While those 121 cases represent a 20 percent increase over the 102 Army suicides reported in 2006, just as alarming is the fact that 2,100 soldiers attempted suicide in 2007 -- a rate of nearly six per day. By way of comparison, there were 1,500 Army suicide attempts in 2006 and just 500 in 2002, the year before coalition forces invaded Iraq.
Most shocking of all is recent data showing that veterans were found to be twice as likely to commit suicide as civilians, and vets aged 20 to 24 were up to four times as likely. The information was collected by CBS News, whose investigation last November of the death records of 45 states revealed at least 6,256 suicides among veterans in the year 2005 alone.

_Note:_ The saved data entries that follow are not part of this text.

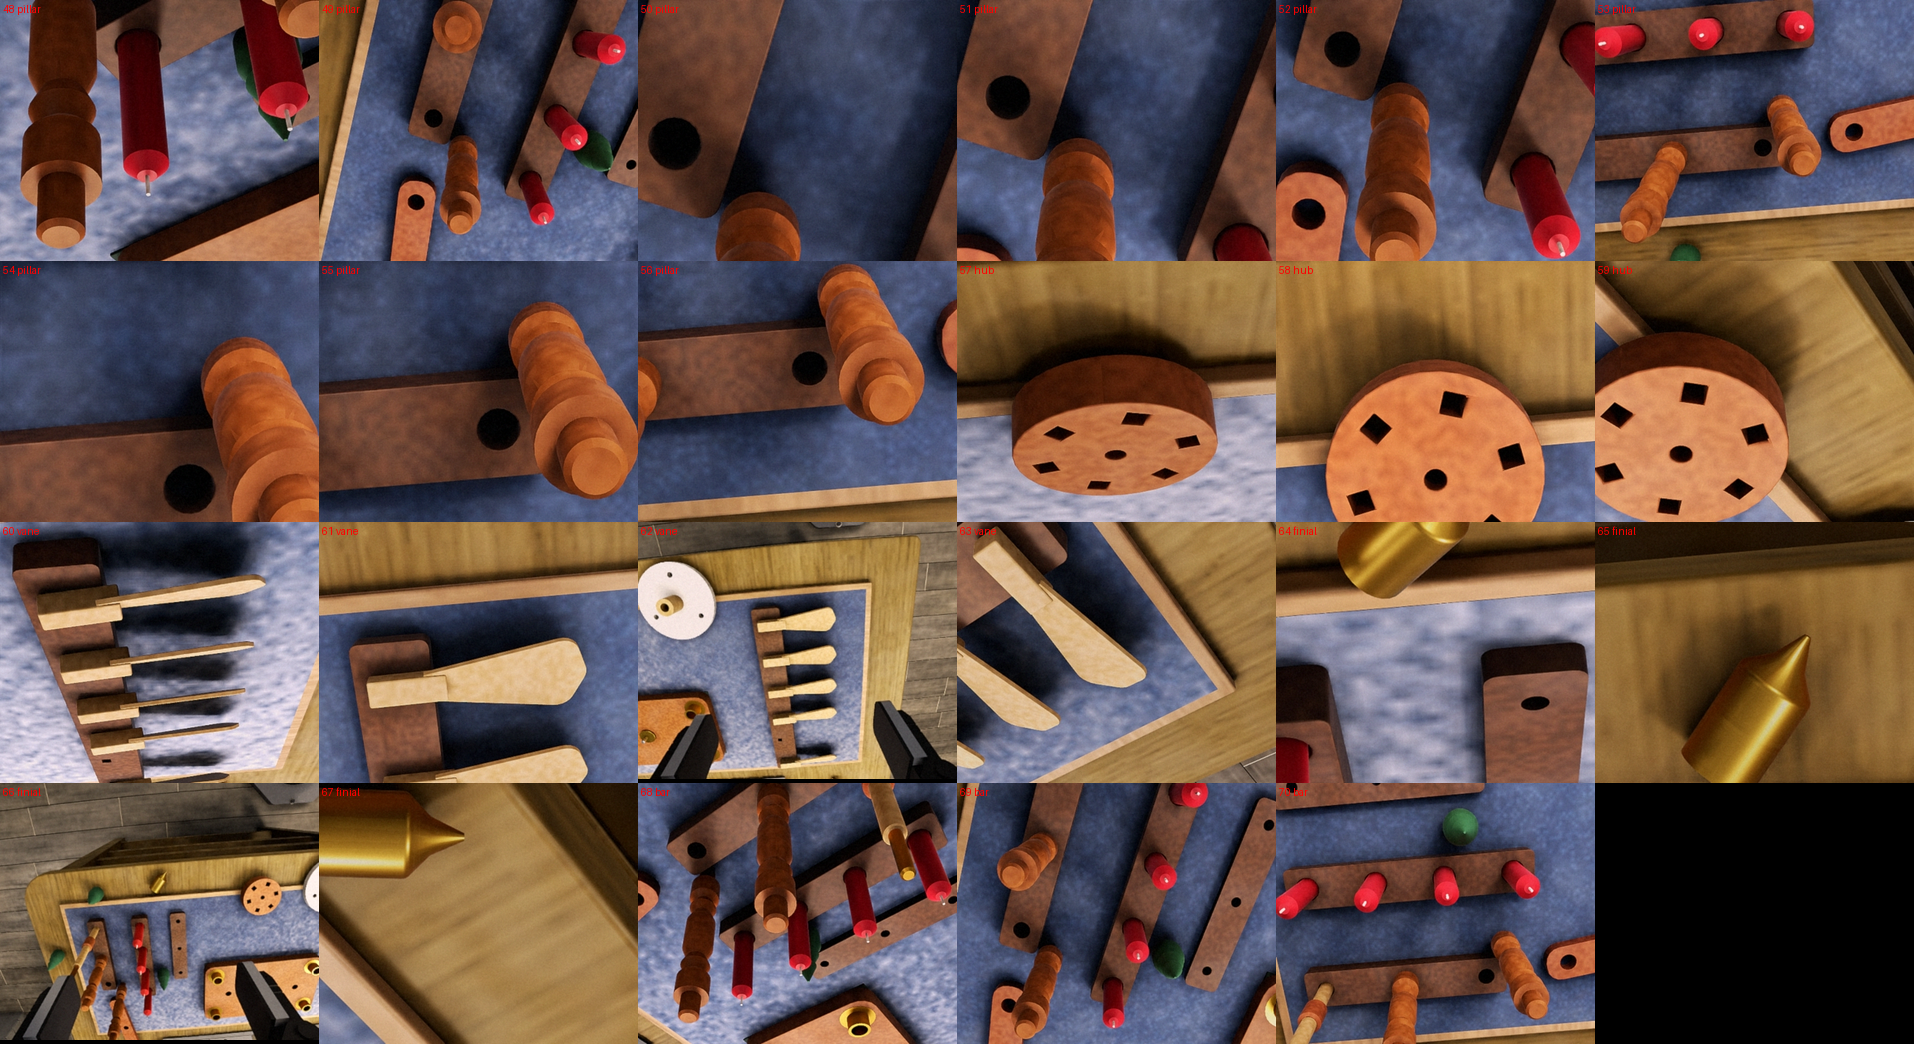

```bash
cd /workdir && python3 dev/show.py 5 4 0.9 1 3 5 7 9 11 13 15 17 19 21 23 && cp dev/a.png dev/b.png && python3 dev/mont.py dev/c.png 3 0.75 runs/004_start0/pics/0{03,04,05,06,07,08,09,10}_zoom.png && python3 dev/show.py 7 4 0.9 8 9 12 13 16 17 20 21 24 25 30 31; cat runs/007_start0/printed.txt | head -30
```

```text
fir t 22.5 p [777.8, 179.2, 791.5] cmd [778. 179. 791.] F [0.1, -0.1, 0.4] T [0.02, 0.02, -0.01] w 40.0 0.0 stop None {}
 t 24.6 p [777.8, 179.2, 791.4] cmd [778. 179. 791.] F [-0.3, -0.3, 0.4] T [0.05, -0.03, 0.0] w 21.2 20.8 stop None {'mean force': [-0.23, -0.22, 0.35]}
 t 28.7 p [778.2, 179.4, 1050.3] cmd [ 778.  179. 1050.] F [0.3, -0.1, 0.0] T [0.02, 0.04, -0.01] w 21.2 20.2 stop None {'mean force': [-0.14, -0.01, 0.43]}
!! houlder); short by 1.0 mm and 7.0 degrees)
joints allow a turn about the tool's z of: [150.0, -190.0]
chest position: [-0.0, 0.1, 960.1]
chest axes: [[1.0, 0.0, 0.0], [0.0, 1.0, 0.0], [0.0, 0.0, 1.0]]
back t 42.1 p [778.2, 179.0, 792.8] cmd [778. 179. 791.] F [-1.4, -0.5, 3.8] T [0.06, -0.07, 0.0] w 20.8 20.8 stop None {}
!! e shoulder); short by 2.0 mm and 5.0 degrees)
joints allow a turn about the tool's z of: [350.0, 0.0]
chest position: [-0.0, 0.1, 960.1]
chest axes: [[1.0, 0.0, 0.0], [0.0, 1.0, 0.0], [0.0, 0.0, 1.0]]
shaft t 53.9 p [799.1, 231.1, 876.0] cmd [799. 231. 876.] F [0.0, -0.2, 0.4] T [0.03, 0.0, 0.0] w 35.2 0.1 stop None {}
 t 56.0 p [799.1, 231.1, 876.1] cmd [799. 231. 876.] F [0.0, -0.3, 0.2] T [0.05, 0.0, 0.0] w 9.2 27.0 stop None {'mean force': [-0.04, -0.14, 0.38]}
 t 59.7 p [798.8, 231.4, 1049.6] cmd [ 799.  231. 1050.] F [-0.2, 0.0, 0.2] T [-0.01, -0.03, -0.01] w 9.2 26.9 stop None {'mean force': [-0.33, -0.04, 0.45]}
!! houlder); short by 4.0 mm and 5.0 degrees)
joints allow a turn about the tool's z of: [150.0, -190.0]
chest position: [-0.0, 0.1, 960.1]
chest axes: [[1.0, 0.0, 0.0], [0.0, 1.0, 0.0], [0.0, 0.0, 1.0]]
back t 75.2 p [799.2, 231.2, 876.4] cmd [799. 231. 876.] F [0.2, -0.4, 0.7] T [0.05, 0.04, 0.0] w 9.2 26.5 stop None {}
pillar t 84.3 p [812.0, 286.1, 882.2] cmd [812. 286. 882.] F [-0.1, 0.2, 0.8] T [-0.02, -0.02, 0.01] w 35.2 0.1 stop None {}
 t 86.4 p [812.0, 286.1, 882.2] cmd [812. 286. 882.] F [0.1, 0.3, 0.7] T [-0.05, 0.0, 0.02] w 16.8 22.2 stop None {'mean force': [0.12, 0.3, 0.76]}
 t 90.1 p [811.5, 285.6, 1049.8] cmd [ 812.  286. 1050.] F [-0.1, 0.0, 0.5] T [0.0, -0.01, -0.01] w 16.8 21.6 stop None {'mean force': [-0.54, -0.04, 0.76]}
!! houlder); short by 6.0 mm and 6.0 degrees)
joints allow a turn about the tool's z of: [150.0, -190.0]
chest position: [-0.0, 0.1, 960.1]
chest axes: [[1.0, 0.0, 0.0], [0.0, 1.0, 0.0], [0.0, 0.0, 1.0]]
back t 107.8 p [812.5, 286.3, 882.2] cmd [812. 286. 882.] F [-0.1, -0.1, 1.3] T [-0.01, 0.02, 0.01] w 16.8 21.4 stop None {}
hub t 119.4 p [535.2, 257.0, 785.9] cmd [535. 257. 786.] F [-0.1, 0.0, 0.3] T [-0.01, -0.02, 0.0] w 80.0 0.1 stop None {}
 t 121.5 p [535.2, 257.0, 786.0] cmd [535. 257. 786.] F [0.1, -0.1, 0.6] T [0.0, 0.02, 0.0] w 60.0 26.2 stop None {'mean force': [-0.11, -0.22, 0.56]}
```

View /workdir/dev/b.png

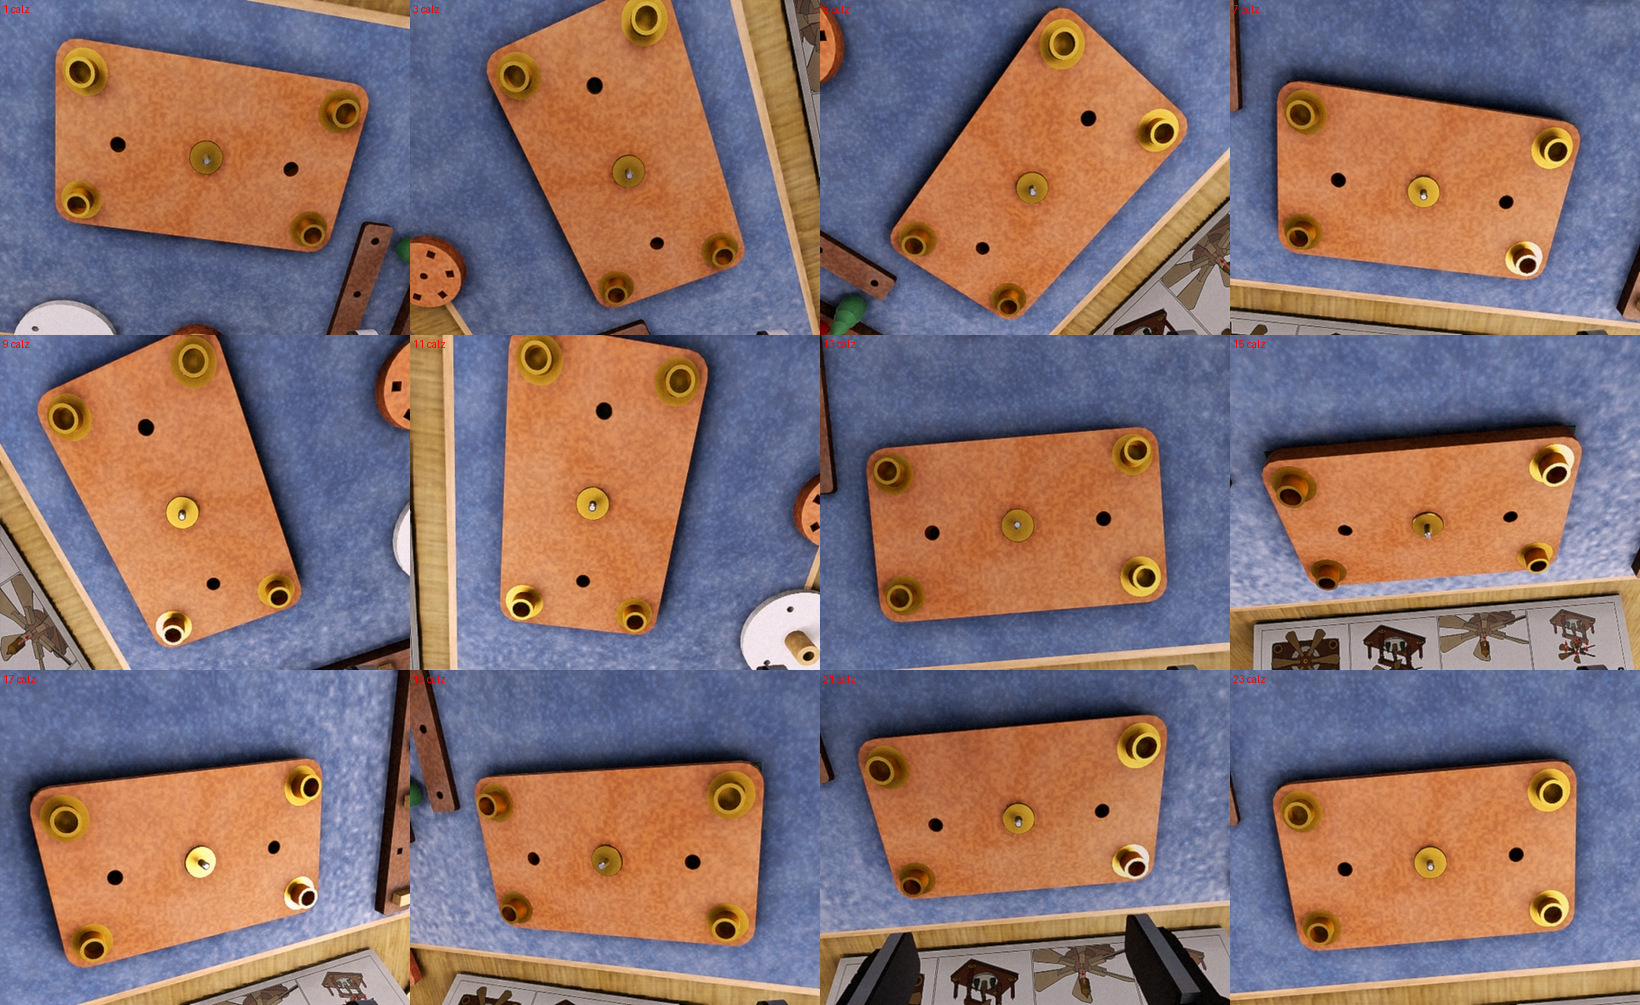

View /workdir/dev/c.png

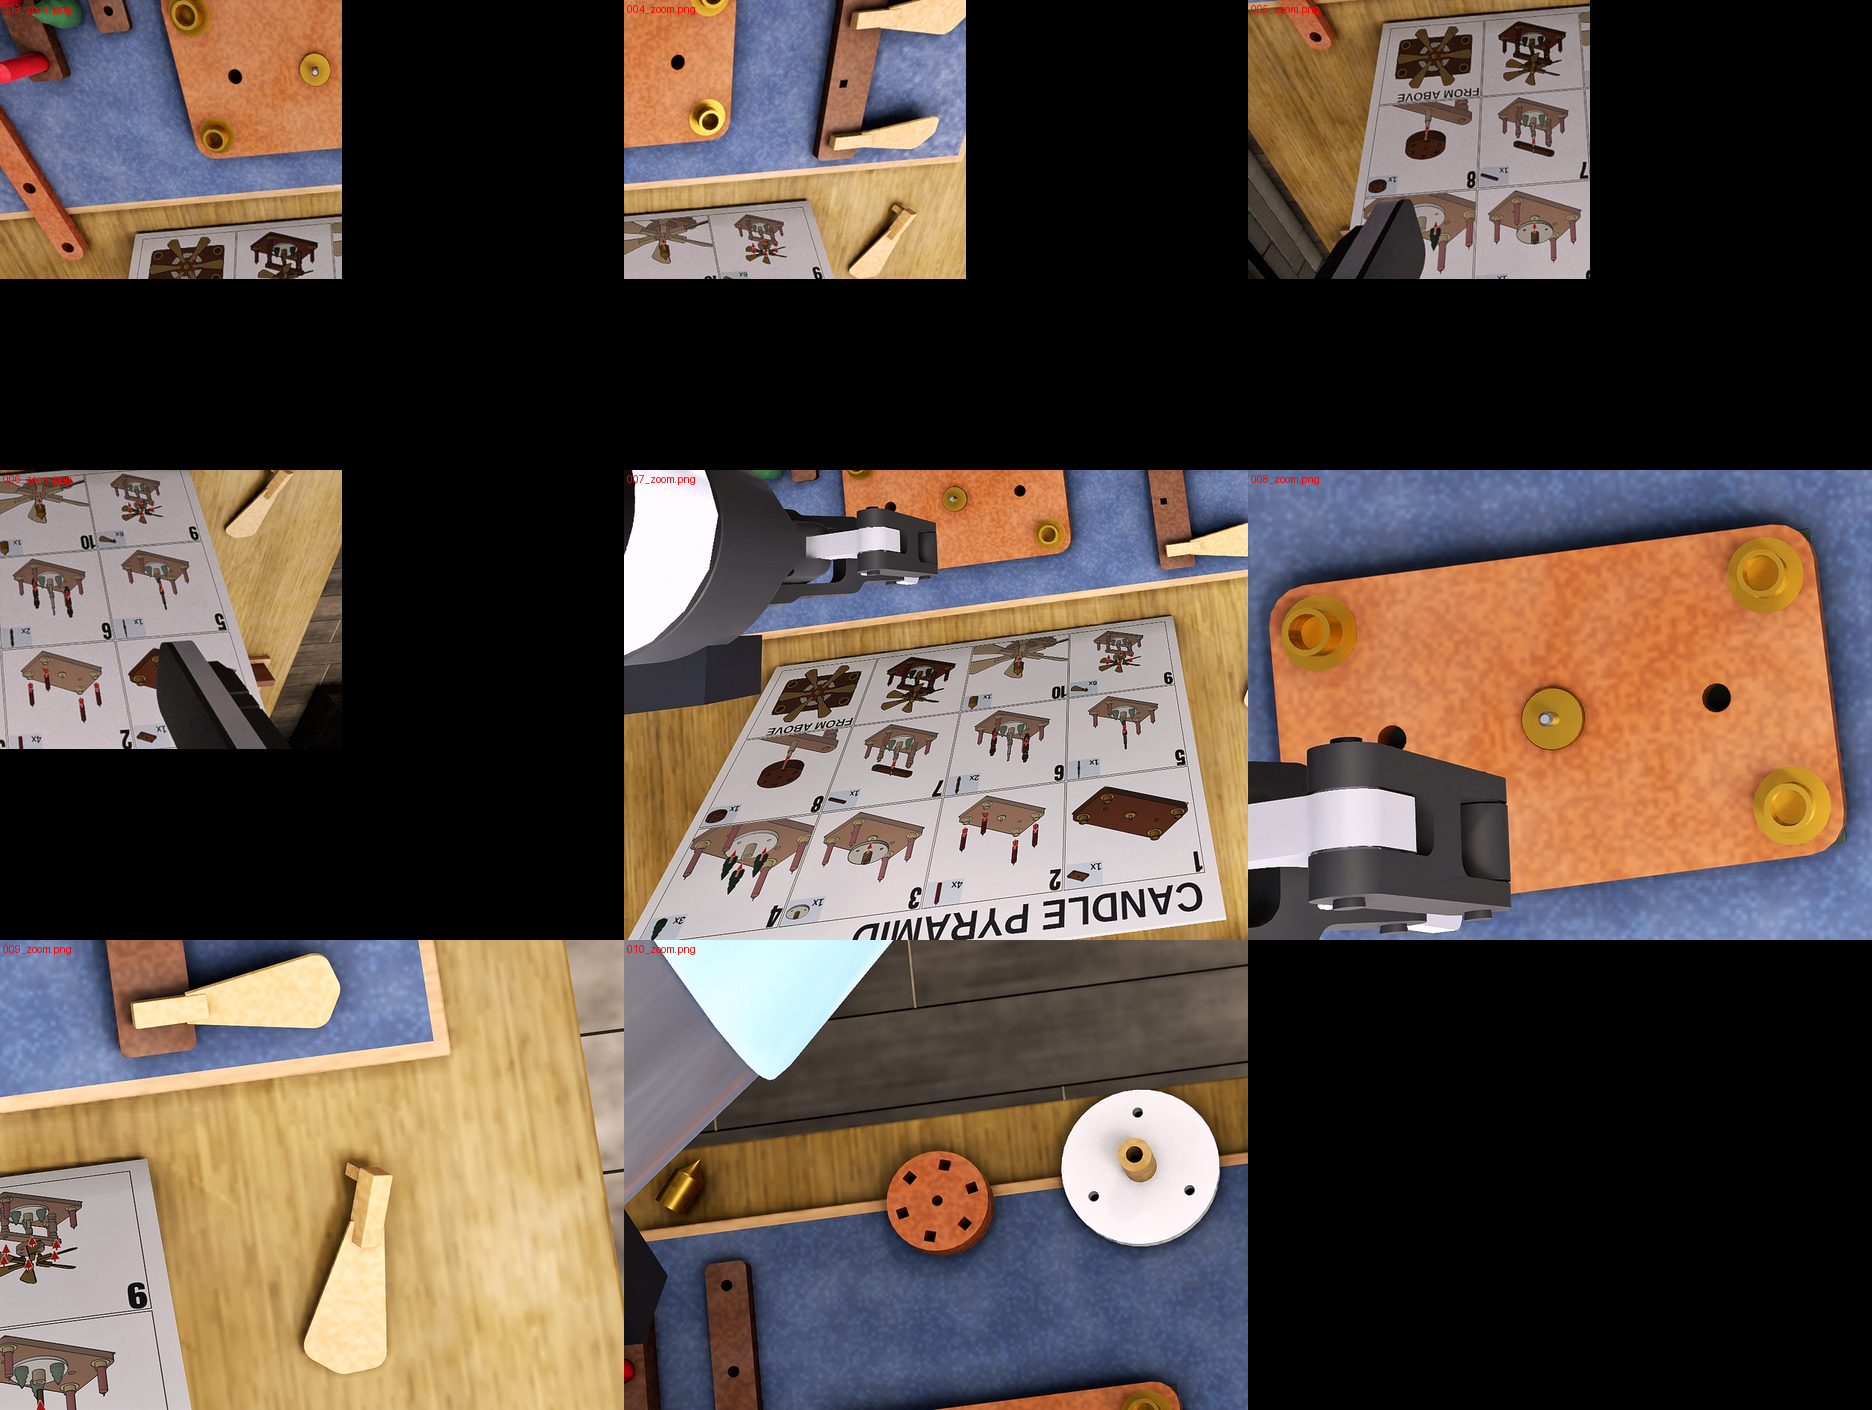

While these figures involve vets of all wars, and not all deaths are directly attributable to war-related psychological problems such as post-traumatic stress disorder (PTSD), the numbers provide evidence for what CBS characterized as a military suicide "epidemic" -- a term to which the VA takes exception.
"One suicide is too many," VA spokesman Phil Budahn told Our Sunday Visitor. "There is an unfortunate historical record of an incidence of suicide among returning combat vets for about the first five years after they return. We've seen that in other conflicts going back at least as far as World War II."
Although PTSD is a contributing cause in many instances, problems in relationships have been the most common stress factor among active-duty and returning vets alike.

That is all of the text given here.